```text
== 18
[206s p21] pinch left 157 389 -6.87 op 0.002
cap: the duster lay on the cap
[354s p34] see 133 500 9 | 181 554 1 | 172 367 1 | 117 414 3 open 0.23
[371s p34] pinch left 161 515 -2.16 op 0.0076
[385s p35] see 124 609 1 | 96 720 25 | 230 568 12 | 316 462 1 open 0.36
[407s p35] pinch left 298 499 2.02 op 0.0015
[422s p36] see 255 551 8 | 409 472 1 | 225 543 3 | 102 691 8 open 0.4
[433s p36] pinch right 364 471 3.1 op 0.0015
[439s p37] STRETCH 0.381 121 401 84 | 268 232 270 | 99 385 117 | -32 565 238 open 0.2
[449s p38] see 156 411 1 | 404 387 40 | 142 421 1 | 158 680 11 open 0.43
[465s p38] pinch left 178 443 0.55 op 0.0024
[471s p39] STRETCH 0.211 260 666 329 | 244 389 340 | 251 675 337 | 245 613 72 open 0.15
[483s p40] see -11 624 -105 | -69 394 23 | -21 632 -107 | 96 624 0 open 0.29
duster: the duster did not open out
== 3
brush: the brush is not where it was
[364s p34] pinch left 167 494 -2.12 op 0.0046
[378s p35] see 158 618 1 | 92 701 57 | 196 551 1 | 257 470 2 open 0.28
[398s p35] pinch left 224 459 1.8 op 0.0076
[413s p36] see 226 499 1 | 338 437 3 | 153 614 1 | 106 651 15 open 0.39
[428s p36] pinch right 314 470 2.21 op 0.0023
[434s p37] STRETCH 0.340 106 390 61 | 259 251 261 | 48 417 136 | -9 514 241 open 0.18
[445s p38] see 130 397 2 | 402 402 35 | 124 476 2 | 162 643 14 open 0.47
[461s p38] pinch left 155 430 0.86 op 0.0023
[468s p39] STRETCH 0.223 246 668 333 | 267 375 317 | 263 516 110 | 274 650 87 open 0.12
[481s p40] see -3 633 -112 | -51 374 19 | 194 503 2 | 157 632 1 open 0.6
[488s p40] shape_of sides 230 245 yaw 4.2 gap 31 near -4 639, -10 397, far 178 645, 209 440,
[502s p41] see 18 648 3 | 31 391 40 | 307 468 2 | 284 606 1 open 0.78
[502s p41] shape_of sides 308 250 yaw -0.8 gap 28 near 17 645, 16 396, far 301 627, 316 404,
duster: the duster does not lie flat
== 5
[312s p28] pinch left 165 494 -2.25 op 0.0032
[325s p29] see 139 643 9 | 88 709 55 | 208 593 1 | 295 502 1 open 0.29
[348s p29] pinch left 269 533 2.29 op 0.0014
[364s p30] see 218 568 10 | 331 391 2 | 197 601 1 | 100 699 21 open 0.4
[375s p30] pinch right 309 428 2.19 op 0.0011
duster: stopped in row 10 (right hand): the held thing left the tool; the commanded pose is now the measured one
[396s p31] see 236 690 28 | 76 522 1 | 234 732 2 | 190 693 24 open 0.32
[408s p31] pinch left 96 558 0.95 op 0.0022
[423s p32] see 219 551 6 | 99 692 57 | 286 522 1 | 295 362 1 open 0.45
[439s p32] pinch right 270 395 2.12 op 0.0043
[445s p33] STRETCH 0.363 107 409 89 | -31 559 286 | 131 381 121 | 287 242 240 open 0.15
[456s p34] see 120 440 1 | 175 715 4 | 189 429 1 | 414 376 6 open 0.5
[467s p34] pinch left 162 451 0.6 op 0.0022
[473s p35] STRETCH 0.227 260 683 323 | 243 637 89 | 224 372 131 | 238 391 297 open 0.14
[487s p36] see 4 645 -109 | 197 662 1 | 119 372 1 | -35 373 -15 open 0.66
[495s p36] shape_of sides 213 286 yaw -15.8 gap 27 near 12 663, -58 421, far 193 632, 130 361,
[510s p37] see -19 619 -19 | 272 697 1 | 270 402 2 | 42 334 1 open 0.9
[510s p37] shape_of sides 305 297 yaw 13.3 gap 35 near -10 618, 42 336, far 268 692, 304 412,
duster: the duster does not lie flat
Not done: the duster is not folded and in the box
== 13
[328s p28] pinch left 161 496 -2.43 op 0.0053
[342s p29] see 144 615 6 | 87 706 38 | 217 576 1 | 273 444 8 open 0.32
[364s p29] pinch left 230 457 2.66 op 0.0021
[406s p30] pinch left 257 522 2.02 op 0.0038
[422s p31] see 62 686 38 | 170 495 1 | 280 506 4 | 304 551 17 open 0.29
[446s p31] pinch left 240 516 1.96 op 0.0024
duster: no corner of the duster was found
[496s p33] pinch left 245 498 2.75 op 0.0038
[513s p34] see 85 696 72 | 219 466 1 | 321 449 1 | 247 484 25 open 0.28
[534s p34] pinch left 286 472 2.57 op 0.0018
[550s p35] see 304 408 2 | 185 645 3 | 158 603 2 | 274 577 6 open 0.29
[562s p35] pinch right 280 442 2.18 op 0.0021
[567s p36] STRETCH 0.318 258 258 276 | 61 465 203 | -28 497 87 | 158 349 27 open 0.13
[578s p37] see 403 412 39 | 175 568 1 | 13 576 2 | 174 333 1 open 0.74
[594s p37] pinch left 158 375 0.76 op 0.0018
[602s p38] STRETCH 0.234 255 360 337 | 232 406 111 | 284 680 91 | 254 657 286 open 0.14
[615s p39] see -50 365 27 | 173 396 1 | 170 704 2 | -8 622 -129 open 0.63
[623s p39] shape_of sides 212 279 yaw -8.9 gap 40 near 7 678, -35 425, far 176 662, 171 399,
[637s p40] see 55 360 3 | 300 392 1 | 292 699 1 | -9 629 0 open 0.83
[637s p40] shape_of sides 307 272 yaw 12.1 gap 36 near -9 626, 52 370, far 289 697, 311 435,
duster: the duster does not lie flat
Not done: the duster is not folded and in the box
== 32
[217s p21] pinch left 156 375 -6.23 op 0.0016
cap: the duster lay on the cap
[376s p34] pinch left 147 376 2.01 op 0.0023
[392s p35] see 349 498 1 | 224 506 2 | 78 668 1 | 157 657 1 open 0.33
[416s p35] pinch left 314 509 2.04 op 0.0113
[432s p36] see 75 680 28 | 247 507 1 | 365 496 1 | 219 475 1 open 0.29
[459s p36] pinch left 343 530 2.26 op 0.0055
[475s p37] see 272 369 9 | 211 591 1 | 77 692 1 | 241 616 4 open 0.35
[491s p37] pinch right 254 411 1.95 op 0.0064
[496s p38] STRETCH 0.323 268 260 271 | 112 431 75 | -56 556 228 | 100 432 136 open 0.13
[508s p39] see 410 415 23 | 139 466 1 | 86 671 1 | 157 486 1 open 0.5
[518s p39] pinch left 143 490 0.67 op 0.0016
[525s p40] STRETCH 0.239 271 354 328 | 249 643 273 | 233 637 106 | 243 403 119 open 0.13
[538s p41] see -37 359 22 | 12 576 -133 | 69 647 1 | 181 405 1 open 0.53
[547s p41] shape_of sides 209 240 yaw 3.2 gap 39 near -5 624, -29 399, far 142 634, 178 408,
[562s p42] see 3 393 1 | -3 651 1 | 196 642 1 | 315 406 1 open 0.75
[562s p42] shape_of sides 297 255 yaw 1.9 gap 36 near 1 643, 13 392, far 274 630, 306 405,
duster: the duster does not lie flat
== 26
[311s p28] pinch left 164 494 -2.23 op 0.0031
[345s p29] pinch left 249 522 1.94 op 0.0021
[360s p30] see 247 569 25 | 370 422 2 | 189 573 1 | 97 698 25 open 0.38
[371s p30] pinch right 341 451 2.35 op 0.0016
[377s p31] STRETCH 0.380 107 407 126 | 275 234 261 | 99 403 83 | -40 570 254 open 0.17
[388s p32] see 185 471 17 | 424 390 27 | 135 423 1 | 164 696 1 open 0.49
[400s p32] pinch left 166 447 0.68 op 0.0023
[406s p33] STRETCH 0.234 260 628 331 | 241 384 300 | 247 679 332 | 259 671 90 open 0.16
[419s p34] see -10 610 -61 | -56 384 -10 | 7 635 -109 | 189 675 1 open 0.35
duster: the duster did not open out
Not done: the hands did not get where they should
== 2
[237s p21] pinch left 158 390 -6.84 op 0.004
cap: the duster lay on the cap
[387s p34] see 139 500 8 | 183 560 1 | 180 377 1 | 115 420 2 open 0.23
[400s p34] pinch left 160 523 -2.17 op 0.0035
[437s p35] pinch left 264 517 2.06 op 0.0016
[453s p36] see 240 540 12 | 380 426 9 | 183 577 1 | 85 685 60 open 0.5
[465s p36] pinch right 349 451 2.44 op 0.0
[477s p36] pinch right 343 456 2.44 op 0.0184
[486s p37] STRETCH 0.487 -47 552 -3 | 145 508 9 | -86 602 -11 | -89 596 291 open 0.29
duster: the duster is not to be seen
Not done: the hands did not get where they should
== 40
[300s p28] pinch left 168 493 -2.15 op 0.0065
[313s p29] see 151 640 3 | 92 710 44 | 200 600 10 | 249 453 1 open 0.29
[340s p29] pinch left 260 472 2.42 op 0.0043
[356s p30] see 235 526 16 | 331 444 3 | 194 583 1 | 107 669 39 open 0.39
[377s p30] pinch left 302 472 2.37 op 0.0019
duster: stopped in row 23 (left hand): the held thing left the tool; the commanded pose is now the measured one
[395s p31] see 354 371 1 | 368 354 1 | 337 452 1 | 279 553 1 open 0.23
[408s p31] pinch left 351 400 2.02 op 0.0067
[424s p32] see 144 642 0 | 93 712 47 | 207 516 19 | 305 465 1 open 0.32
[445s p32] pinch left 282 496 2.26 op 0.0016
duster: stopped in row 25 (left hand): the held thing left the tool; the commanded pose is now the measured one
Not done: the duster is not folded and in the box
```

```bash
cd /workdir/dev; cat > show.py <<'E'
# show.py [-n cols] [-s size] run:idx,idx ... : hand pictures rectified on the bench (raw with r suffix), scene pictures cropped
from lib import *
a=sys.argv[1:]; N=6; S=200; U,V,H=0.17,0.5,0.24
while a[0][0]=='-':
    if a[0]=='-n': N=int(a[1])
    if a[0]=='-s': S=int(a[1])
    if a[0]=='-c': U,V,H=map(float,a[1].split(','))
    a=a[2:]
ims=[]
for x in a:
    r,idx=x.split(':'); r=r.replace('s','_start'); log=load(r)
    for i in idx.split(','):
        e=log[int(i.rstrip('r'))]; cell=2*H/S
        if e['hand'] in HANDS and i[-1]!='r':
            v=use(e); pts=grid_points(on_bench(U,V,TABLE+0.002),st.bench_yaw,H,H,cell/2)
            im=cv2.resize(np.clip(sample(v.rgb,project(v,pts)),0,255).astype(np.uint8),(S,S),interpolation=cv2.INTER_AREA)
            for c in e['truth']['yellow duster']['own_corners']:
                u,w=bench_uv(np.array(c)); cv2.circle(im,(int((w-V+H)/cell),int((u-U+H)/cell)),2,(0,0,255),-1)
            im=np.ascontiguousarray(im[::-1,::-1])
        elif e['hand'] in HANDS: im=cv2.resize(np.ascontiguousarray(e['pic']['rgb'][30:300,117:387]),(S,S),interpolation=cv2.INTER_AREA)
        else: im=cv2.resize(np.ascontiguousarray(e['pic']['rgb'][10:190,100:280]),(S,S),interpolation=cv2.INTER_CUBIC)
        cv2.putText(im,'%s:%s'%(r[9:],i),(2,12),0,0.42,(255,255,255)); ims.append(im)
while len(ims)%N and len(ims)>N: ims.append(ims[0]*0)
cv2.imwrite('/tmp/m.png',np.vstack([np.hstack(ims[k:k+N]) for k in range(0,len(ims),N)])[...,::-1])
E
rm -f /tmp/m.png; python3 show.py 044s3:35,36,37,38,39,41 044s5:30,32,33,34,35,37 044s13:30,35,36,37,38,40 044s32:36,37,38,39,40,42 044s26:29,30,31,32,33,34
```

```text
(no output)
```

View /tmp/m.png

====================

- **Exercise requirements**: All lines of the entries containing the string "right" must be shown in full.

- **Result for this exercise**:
[433s p36] pinch right 364 471 3.1 op 0.0015
[428s p36] pinch right 314 470 2.21 op 0.0023
[375s p30] pinch right 309 428 2.19 op 0.0011
duster: stopped in row 10 (right hand): the held thing left the tool; the commanded pose is now the measured one
[439s p32] pinch right 270 395 2.12 op 0.0043
[562s p35] pinch right 280 442 2.18 op 0.0021
[491s p37] pinch right 254 411 1.95 op 0.0064
[371s p30] pinch right 341 451 2.35 op 0.0016
[465s p36] pinch right 349 451 2.44 op 0.0
[477s p36] pinch right 343 456 2.44 op 0.0184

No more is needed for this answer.